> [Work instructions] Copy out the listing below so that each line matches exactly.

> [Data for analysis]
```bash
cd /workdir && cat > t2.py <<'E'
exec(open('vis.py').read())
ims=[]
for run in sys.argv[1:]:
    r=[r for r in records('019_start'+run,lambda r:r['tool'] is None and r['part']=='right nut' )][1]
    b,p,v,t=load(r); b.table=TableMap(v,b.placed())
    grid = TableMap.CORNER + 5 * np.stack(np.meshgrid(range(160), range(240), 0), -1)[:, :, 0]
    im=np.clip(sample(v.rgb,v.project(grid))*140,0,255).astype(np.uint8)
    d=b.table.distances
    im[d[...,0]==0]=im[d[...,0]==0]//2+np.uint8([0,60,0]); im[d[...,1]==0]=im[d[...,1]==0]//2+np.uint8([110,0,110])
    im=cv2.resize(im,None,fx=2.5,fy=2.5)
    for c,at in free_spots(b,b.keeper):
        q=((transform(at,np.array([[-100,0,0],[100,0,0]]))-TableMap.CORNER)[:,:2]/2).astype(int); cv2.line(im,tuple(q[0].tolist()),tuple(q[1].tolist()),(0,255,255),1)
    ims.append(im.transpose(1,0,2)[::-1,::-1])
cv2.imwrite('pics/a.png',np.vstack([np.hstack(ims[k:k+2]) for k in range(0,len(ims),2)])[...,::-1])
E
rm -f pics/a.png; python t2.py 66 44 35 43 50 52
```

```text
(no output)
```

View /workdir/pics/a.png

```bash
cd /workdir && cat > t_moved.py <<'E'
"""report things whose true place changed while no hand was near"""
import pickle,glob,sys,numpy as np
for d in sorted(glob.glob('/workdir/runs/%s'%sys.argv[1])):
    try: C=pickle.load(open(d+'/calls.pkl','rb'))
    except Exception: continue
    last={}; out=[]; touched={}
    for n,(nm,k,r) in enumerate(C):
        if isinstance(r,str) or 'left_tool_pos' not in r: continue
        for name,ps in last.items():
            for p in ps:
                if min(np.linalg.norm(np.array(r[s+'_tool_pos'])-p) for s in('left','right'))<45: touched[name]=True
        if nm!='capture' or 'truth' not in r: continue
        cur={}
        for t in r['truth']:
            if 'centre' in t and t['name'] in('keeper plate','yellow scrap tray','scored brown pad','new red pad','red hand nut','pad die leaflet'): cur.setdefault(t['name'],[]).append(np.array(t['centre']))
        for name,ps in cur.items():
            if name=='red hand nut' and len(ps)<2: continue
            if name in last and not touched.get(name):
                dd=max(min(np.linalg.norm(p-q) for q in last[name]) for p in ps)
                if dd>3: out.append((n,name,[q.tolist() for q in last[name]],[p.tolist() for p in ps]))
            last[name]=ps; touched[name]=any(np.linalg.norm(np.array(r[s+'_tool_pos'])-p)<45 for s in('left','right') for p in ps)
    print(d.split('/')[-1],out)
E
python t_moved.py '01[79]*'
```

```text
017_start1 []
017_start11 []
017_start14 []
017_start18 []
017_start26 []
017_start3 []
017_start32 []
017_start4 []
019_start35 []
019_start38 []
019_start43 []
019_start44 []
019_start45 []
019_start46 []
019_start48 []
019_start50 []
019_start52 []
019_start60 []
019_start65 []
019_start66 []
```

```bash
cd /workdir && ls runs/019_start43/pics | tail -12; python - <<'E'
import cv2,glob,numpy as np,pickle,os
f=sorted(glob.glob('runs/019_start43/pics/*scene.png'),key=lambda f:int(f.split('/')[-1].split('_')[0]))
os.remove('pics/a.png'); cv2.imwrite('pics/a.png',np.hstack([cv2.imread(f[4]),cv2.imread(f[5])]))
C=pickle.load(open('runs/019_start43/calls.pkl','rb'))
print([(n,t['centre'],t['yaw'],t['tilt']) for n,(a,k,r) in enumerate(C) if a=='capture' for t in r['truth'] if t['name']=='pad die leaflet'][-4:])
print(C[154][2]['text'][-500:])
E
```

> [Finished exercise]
```bash
cd /workdir && cat > t2.py <<'E'
exec(open('vis.py').read())
ims=[]
for run in sys.argv[1:]:
    r=[r for r in records('019_start'+run,lambda r:r['tool'] is None and r['part']=='right nut' )][1]
    b,p,v,t=load(r); b.table=TableMap(v,b.placed())
    grid = TableMap.CORNER + 5 * np.stack(np.meshgrid(range(160), range(240), 0), -1)[:, :, 0]
    im=np.clip(sample(v.rgb,v.project(grid))*140,0,255).astype(np.uint8)
    d=b.table.distances
    im[d[...,0]==0]=im[d[...,0]==0]//2+np.uint8([0,60,0]); im[d[...,1]==0]=im[d[...,1]==0]//2+np.uint8([110,0,110])
    im=cv2.resize(im,None,fx=2.5,fy=2.5)
    for c,at in free_spots(b,b.keeper):
        q=((transform(at,np.array([[-100,0,0],[100,0,0]]))-TableMap.CORNER)[:,:2]/2).astype(int); cv2.line(im,tuple(q[0].tolist()),tuple(q[1].tolist()),(0,255,255),1)
    ims.append(im.transpose(1,0,2)[::-1,::-1])
cv2.imwrite('pics/a.png',np.vstack([np.hstack(ims[k:k+2]) for k in range(0,len(ims),2)])[...,::-1])
E
rm -f pics/a.png; python t2.py 66 44 35 43 50 52
```

```text
(no output)
```

View /workdir/pics/a.png

```bash
cd /workdir && cat > t_moved.py <<'E'
"""report things whose true place changed while no hand was near"""
import pickle,glob,sys,numpy as np
for d in sorted(glob.glob('/workdir/runs/%s'%sys.argv[1])):
    try: C=pickle.load(open(d+'/calls.pkl','rb'))
    except Exception: continue
    last={}; out=[]; touched={}
    for n,(nm,k,r) in enumerate(C):
        if isinstance(r,str) or 'left_tool_pos' not in r: continue
        for name,ps in last.items():
            for p in ps:
                if min(np.linalg.norm(np.array(r[s+'_tool_pos'])-p) for s in('left','right'))<45: touched[name]=True
        if nm!='capture' or 'truth' not in r: continue
        cur={}
        for t in r['truth']:
            if 'centre' in t and t['name'] in('keeper plate','yellow scrap tray','scored brown pad','new red pad','red hand nut','pad die leaflet'): cur.setdefault(t['name'],[]).append(np.array(t['centre']))
        for name,ps in cur.items():
            if name=='red hand nut' and len(ps)<2: continue
            if name in last and not touched.get(name):
                dd=max(min(np.linalg.norm(p-q) for q in last[name]) for p in ps)
                if dd>3: out.append((n,name,[q.tolist() for q in last[name]],[p.tolist() for p in ps]))
            last[name]=ps; touched[name]=any(np.linalg.norm(np.array(r[s+'_tool_pos'])-p)<45 for s in('left','right') for p in ps)
    print(d.split('/')[-1],out)
E
python t_moved.py '01[79]*'
```

```text
017_start1 []
017_start11 []
017_start14 []
017_start18 []
017_start26 []
017_start3 []
017_start32 []
017_start4 []
019_start35 []
019_start38 []
019_start43 []
019_start44 []
019_start45 []
019_start46 []
019_start48 []
019_start50 []
019_start52 []
019_start60 []
019_start65 []
019_start66 []
```

```bash
cd /workdir && ls runs/019_start43/pics | tail -12; python - <<'E'
import cv2,glob,numpy as np,pickle,os
f=sorted(glob.glob('runs/019_start43/pics/*scene.png'),key=lambda f:int(f.split('/')[-1].split('_')[0]))
os.remove('pics/a.png'); cv2.imwrite('pics/a.png',np.hstack([cv2.imread(f[4]),cv2.imread(f[5])]))
C=pickle.load(open('runs/019_start43/calls.pkl','rb'))
print([(n,t['centre'],t['yaw'],t['tilt']) for n,(a,k,r) in enumerate(C) if a=='capture' for t in r['truth'] if t['name']=='pad die leaflet'][-4:])
print(C[154][2]['text'][-500:])
E
```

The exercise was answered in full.